Astronauts’ Archives Coming to Purdue

Astronaut Eugene A. Cernan, the most recent person to walk on the moon, will soon leave another footprint alongside fellow space explorer Neil Armstrong, this time in Purdue University Libraries’ Archives and Special Collections.

Cernan’s papers will join a growing list of historically significant collections in Purdue Libraries’ flight archives. Armstrong, a 1955 Purdue graduate and the first person to walk on the moon, donated personal papers in November. Cernan announced his gift in January.

The George Palmer Putnam Collection of Amelia Earhart Papers, the world’s largest compilation of papers, memorabilia, and artifacts related to the late aviator, also reside in the archives. Earhart, the first woman pilot to cross the Atlantic Ocean, set world aviation records and worked as a Purdue staff member in the mid-1930s. She disappeared July 2, 1937, over the Pacific Ocean as she attempted to fly around the world.

Purdue Libraries’ Archives and Special Collections also houses the papers of Ralph Johnson, a 1930 Purdue graduate in mechanical engineering and a flight pioneer who was the first person to document aircraft landing procedures that are still used today.

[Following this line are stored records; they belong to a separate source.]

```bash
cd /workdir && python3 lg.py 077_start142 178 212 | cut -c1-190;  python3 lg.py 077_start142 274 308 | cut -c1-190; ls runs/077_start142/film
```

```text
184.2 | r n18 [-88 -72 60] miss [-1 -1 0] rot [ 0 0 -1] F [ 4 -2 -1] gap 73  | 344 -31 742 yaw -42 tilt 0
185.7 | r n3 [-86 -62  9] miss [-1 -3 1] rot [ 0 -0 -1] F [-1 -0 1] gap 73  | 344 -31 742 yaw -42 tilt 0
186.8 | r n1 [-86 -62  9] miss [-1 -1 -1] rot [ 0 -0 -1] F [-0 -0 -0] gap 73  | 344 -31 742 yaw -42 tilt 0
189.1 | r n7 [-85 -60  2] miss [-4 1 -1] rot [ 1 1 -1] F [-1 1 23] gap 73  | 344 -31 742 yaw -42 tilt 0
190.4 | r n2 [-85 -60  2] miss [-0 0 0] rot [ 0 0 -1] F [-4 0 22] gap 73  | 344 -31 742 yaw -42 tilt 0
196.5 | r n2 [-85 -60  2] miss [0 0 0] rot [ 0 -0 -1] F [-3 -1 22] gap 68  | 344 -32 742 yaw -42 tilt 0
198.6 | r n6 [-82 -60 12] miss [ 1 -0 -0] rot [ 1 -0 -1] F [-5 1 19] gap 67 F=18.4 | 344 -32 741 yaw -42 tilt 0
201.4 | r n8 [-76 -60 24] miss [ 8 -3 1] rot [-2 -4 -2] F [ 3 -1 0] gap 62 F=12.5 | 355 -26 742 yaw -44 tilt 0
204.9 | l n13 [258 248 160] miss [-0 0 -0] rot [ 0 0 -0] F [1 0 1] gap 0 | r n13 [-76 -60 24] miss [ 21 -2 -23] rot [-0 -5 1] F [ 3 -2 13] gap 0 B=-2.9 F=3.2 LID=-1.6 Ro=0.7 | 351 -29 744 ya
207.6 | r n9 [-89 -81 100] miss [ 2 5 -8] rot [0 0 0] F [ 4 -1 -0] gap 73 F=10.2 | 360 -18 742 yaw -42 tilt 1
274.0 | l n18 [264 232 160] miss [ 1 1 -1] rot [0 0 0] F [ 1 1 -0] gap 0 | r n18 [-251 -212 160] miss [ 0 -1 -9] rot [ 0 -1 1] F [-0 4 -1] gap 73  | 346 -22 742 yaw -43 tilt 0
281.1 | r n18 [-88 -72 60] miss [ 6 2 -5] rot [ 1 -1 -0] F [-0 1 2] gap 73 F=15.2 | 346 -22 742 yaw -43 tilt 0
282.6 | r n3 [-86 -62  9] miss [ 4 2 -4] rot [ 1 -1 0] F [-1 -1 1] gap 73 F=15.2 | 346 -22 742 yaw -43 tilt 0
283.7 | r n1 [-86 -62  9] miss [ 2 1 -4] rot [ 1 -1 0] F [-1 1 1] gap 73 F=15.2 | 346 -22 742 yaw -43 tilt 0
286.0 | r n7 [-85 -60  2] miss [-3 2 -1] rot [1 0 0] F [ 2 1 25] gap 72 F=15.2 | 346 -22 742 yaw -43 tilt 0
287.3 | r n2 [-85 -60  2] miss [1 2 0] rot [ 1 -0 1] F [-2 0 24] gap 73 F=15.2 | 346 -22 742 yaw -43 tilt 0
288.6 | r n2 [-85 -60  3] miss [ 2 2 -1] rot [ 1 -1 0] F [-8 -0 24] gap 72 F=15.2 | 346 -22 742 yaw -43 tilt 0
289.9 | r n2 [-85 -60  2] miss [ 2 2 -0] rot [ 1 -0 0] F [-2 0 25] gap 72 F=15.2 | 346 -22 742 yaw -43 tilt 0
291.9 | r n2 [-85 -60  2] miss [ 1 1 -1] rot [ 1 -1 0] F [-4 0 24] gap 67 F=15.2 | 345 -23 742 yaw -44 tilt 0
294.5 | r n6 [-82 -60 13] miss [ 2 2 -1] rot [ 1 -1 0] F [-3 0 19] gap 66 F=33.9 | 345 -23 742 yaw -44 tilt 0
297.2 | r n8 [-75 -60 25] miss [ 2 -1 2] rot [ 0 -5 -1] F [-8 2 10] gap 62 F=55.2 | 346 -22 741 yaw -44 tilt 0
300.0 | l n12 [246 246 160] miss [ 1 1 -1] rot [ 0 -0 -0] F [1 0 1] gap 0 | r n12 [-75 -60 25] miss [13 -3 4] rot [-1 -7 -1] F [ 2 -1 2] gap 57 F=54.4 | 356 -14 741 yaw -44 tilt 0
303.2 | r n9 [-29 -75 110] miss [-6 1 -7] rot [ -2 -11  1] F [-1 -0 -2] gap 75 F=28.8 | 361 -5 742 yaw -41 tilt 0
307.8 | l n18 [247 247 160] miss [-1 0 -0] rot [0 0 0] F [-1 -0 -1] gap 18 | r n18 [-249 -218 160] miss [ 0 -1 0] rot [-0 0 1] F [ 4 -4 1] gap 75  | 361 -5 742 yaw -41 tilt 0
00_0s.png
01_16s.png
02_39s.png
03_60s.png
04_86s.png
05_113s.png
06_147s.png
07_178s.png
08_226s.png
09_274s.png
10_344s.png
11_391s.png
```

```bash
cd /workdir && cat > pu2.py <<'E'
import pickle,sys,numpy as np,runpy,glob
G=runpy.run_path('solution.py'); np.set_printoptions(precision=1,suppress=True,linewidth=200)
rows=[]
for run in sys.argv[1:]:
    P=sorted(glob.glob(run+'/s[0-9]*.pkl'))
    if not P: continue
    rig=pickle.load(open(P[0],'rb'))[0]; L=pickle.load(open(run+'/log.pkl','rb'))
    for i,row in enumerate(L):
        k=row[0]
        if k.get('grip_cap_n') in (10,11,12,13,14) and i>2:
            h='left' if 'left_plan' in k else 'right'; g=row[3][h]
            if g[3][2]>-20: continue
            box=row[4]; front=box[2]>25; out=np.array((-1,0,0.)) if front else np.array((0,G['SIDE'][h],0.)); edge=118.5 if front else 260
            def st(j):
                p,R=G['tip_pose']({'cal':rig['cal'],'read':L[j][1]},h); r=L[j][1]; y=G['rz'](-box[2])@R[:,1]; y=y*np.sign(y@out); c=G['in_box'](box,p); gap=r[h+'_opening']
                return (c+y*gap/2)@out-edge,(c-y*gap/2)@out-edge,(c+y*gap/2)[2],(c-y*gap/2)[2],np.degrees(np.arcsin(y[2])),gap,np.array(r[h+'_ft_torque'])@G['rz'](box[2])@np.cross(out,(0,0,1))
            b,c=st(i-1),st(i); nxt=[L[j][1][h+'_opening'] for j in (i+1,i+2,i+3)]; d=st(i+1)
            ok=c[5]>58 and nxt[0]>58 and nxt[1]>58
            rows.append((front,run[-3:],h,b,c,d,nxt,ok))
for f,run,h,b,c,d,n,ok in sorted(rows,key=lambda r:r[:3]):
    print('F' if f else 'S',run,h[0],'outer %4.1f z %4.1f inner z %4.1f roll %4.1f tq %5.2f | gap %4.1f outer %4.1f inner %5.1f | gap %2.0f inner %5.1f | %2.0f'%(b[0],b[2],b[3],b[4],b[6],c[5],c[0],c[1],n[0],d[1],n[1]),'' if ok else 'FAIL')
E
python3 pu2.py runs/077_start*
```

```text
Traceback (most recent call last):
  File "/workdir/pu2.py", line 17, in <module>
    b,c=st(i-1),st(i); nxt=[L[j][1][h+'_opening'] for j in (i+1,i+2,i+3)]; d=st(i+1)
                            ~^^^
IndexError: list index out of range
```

Cernan (BSEE ’56) carried out three space flights. As a pilot aboard Gemini IX in 1966, he became the second person to walk in space. He was a lunar module pilot for the Apollo X mission in 1969. As commander of Apollo XVII in 1972, he became the most recent person to walk on the moon’s surface.

“Our expanding flight archives now include some of the key individuals and events in flight history,” says James L. Mullins, dean of Purdue Libraries. “These archives also show Purdue’s significance in the advancement of flight. We have had 22 Purdue graduates who have gone on to be astronauts, and we want to build our flight archives to reflect the university’s rich history and contribution to air travel and space flight.”